What about the things you would wear at home but not in public? Try a separate drawer or area for the cozy, stay at home things. Try to keep the number of these things limited and in a different spot. I have a dresser for the cozy stuff- the stay at home, lounge around, go to sleep in T-shirt’s and sweats. But try to be honest about these items as well. Seriously, your comfy clothes shouldn’t make you feel terrible either.

When you look at your closet and are getting ready, whether to leave your house and or stay, you should only see the options that make you feel good, that make you feel like being the best you for what you’re about to do- mom, work, or anything.


Dress for what makes you feel best. When I get dressed for the day, I’m not looking to look fabulous every single day. Maybe you are, that’s awesome, and I might need some tips. You do what feels right for you. But these tips work for everyone.

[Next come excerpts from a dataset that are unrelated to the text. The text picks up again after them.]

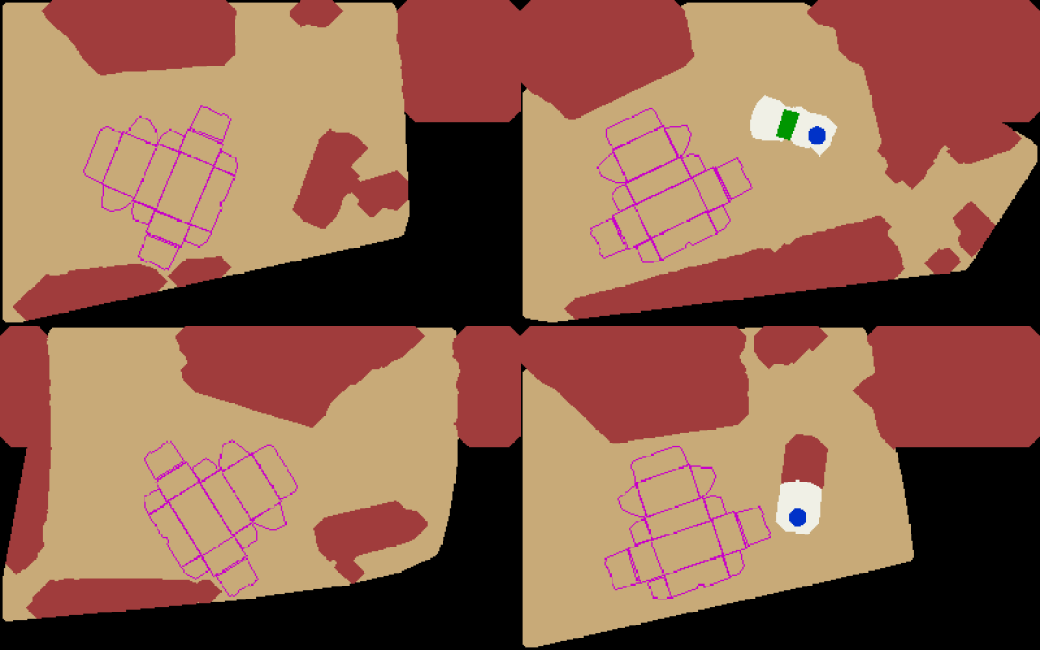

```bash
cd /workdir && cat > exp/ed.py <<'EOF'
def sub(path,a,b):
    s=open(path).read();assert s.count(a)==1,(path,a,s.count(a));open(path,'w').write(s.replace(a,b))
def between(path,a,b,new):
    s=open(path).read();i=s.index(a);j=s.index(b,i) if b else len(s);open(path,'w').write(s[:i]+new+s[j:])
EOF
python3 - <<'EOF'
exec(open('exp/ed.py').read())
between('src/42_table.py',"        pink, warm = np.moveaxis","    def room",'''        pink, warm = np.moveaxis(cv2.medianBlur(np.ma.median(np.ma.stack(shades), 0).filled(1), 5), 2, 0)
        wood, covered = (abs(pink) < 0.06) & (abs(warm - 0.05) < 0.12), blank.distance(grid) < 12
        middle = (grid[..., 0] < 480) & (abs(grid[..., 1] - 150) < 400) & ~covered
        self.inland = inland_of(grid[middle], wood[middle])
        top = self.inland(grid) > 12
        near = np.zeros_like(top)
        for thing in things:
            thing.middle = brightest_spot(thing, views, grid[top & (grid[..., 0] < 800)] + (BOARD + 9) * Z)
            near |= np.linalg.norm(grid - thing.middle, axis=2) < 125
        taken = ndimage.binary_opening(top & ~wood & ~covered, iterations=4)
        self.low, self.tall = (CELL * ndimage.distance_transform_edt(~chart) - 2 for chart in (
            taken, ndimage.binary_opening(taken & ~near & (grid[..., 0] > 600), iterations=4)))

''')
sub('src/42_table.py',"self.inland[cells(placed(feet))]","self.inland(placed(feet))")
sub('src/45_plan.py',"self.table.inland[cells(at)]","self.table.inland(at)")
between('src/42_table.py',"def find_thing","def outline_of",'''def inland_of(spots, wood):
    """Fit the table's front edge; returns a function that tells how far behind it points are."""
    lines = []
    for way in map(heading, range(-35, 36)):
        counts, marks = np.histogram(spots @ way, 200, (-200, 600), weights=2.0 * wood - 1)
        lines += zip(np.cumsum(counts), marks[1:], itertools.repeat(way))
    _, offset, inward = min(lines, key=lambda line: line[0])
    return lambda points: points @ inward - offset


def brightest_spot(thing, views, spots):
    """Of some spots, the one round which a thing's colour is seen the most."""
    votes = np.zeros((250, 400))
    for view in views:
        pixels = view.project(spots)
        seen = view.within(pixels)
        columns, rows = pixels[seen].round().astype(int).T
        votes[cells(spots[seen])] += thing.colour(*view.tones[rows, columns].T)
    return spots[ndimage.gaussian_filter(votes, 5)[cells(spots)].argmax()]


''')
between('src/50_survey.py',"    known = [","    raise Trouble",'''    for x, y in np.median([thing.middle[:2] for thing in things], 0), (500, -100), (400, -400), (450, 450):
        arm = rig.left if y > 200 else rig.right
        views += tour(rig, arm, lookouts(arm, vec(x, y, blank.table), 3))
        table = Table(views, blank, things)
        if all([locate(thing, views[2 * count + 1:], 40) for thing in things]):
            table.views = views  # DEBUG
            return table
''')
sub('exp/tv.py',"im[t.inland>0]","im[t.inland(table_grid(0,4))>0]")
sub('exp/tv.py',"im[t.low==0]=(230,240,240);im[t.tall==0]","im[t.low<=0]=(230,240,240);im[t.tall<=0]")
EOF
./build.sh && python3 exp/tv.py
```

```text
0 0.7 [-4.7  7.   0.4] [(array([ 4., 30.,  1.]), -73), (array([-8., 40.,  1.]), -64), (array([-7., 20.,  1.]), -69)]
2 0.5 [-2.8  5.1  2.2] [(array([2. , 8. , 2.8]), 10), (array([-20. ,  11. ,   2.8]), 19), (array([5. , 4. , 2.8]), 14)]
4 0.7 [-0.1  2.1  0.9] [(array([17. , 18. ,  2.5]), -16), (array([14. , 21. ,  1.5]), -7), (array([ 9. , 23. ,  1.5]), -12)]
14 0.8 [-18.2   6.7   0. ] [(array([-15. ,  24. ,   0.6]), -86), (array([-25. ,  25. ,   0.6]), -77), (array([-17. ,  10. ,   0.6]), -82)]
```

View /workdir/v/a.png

When I get dressed, I aim to approach my life feeling good about myself, but also practical to what I have to accomplish. I want to be dressed in a way that makes me feel as effective and confident and comfortable as possible. When I’m with my kids at the library or out bopping around town, I don’t want to feel like I have to shrink or apologize for how I am, clothes or otherwise. (I’ve done that. It doesn’t feel good.)

I am no style maven and I still make plenty of fashion missteps. (And Lord help us both if you see what I wear walking the dog before the sun come comes up, which I do usually take from my comfy cozy drawer. But it’s often not the best weather here, and I often have to layer, for the record. 😉)
But I have to say, this simple trick has helped me take my purging game to the next level. I have three large bags of things that are about to leave my bedroom and be donated. They are things that had never made it out of the room in the last twenty purges, as recent as a few months ago. This simple shift has helped me differentiate between what I like in theory and why like in actuality.

And one of the sometimes unexpected blessings about making room is that new possibilities will fill in a little of that space. Now when you need to do do any shopping, you’ll have a better knowledge of what you really do have and if any gaps that might have appeared.

Goodbye, mediocre mess. I’ve made room for a ore confident ME. With saying goodbye to what doesn’t make me feel good, I actually feel so much more possibility than when I open my closet, even with less volume. It’s so funny how that happens. Hope you can find some of that confident, calm space for yourself too.